Negli scenari di guerra contemporanei, quale può essere la lezione dello Strategikon?
Alcuni moderni studiosi di strategia e di relazioni internazionali, come Edward Luttwak, hanno attinto a piene mani dallo Strategikon, nella convinzione di una sostanziale sovrapponibilità delle problematiche strategiche di un moderno impero (o ritenuto tale, come quello americano) a quelle di un antico impero capace di durare per oltre mille anni. Identiche, o almeno paragonabili, sono le problematiche di una società ricca e sviluppata, a cui guardano popoli poveri e privi di risorse, e verso la quale si incanalano con speranza imponenti ondate migratorie. Non c’è in effetti alcun dubbio tra gli storici sul fatto che l’impero romano d’oriente sia stato in grado di sopravvivere per altri mille anni rispetto al suo equivalente impero d’occidente per la sua capacità, politica, diplomatica e militare, di gestire efficacemente il problema delle grandi migrazioni del V secolo.
Sul piano degli insegnamenti pratici è di grande valore il messaggio che la guerra stessa, intesa come confronto tra due eserciti su un campo di battaglia, deve essere condotta con grande equilibrio e senso di opportunità, lasciando poco spazio allo scontro fisico fine a sé stesso, e valutando sempre con attenzione tempi e modi per utilizzare al meglio le risorse disponibili in funzione del proprio obiettivo.
Un buon comandante non impegna mai il nemico in battaglia campale, “…che è una dimostrazione più di fortuna che di valore…”, a meno che non gli si presenti una grande opportunità di tempi o di situazioni. È sempre preferibile infliggere danni al nemico con le arti dell’inganno, con incursioni e colpi di mano a sorpresa, tanto più quando si dispone di forze insufficienti, o costringendolo a confrontarsi con problemi più importanti come la mancanza di rifornimenti, un’epidemia, o una carestia.
Questo pensiero strategico non appare tuttavia dettato dalla sola esperienza diretta, con l’obiettivo di evitare il ripetersi di contingenze negative ed errori del passato, quanto piuttosto da una filosofia sofisticata e consolidata, che vede la difesa affidata in primo luogo a strumenti assai meno costosi come la diplomazia, la conoscenza approfondita delle debolezze del nemico, l’uso di stratagemmi, e solo come opzione estrema il ricorso allo strumento militare vero e proprio.
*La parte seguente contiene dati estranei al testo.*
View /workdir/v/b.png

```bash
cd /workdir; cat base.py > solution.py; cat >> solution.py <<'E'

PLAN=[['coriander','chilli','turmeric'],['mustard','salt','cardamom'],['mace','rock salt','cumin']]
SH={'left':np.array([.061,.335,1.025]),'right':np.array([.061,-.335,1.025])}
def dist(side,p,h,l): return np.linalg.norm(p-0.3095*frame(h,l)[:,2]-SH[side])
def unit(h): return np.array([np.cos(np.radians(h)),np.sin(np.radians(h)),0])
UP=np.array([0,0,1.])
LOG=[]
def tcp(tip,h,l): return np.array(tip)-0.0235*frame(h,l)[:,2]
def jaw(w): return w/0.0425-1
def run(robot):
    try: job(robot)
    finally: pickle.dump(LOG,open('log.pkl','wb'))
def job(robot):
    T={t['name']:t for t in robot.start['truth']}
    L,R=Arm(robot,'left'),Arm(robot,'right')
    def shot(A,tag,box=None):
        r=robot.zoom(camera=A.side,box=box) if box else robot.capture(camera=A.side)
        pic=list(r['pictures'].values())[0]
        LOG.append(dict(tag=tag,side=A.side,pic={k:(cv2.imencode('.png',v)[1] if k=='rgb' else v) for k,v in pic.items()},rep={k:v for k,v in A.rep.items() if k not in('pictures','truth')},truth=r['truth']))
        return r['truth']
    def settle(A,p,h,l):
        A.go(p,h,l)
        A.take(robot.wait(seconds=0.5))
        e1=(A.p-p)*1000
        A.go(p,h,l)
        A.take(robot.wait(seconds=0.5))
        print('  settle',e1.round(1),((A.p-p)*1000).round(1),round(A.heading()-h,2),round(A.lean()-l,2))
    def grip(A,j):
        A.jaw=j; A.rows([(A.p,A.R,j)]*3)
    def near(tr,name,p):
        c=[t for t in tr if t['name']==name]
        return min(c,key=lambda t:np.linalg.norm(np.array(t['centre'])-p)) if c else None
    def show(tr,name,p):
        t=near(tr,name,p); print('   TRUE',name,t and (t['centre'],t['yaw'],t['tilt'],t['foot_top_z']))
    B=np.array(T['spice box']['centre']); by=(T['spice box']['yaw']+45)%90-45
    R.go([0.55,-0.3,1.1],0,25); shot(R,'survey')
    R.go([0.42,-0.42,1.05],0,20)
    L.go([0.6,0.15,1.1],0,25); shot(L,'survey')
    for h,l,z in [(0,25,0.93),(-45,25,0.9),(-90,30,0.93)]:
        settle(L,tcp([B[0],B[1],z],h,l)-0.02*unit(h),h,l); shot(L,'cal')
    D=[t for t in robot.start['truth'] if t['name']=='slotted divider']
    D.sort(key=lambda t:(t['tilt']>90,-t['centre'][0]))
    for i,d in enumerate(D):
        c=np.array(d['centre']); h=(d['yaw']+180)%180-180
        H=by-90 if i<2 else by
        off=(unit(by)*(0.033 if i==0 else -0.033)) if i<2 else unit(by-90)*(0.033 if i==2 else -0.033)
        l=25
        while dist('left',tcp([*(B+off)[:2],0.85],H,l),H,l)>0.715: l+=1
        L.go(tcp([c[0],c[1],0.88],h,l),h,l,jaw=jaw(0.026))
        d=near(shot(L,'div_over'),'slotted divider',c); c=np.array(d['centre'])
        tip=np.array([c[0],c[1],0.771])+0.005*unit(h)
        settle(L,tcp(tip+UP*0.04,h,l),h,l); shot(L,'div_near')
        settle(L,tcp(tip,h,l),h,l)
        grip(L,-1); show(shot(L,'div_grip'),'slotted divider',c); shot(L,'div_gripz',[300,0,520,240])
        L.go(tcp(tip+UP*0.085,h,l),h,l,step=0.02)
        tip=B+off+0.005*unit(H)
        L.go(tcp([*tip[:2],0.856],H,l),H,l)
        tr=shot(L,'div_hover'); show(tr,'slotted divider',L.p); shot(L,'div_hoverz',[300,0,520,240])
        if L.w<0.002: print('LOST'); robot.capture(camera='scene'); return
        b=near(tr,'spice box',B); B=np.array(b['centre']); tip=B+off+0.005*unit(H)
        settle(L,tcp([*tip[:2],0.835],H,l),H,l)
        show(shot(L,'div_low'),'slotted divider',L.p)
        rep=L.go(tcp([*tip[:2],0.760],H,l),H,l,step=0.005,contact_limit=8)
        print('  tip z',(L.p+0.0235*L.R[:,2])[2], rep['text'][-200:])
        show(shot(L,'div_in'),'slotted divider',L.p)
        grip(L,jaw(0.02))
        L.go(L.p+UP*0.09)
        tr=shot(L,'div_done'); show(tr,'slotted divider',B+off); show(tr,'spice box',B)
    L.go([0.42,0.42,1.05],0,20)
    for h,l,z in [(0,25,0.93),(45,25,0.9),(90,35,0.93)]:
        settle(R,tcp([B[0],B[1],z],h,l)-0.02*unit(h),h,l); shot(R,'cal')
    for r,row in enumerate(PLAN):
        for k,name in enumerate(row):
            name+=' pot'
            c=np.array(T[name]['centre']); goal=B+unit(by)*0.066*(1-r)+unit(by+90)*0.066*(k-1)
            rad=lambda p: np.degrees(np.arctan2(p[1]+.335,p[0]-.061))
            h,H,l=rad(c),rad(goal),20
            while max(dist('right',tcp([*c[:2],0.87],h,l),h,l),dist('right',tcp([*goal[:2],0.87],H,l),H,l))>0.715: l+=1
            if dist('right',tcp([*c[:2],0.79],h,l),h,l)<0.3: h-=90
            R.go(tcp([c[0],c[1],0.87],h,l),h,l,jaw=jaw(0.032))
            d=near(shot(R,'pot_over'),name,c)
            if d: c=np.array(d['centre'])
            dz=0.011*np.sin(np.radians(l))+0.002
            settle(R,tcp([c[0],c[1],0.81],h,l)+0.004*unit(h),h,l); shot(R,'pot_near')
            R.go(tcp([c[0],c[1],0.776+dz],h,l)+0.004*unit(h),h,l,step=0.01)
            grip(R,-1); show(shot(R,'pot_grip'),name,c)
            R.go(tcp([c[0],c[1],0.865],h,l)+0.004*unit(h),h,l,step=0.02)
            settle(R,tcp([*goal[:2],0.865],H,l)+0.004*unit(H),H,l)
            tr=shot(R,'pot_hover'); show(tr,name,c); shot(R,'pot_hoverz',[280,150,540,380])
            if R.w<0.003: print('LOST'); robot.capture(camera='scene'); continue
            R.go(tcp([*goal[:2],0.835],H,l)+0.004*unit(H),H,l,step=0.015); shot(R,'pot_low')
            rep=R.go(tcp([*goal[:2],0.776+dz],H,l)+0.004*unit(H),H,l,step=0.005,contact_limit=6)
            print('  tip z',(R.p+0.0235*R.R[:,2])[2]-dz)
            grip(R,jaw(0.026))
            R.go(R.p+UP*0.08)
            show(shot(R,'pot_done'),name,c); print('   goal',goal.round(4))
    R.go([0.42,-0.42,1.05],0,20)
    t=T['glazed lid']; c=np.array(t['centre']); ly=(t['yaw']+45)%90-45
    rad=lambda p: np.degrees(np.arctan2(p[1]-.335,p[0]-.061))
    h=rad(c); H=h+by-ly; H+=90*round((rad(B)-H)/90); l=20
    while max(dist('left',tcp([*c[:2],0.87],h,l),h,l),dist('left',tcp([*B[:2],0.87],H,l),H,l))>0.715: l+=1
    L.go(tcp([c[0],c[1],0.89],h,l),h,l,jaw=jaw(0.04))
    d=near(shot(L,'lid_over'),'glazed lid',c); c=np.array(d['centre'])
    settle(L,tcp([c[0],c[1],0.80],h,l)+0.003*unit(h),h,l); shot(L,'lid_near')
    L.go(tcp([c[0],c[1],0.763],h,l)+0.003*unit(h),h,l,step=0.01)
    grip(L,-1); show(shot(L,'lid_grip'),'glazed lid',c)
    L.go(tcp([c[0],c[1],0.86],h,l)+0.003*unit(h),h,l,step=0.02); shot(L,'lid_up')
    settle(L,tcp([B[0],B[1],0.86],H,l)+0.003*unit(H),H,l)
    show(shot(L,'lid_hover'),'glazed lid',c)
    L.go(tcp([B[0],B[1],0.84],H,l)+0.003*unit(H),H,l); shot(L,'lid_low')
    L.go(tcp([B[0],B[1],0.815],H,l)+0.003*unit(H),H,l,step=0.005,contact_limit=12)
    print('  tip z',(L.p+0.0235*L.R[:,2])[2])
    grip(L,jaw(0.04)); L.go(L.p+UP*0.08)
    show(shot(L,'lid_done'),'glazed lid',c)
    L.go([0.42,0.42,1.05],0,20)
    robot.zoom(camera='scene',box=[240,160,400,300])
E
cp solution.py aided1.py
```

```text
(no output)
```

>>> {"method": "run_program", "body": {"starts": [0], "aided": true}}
D’altro canto il generale che vuole evitare costosi e spesso inutili confronti diretti deve sempre essere pronto alla guerra: anche i nemici più numerosi e potenti infatti, più che dichiarazioni d’intenti o minacce, temono gli avversari determinati e pronti a combattere.
Di grande interesse è anche il suggerimento di approfondire la conoscenza delle popolazioni nemiche sotto il profilo etnologico e antropologico. A prescindere dal valore storico della descrizione di alcuni popoli del tardo mondo antico, sui quali è difficile disporre di informazioni corrette e approfondite, è interessante e istruttiva la disamina tattica e strategica sulle migliori opportunità per affrontare in battaglia ognuno di essi in funzione delle loro caratteristiche specifiche: un suggerimento quanto mai attuale in un mondo in continuo cambiamento, che necessita di una corretta e sempre aggiornata analisi politica e strategica degli avvenimenti quotidiani e dei protagonisti degli scenari di crisi.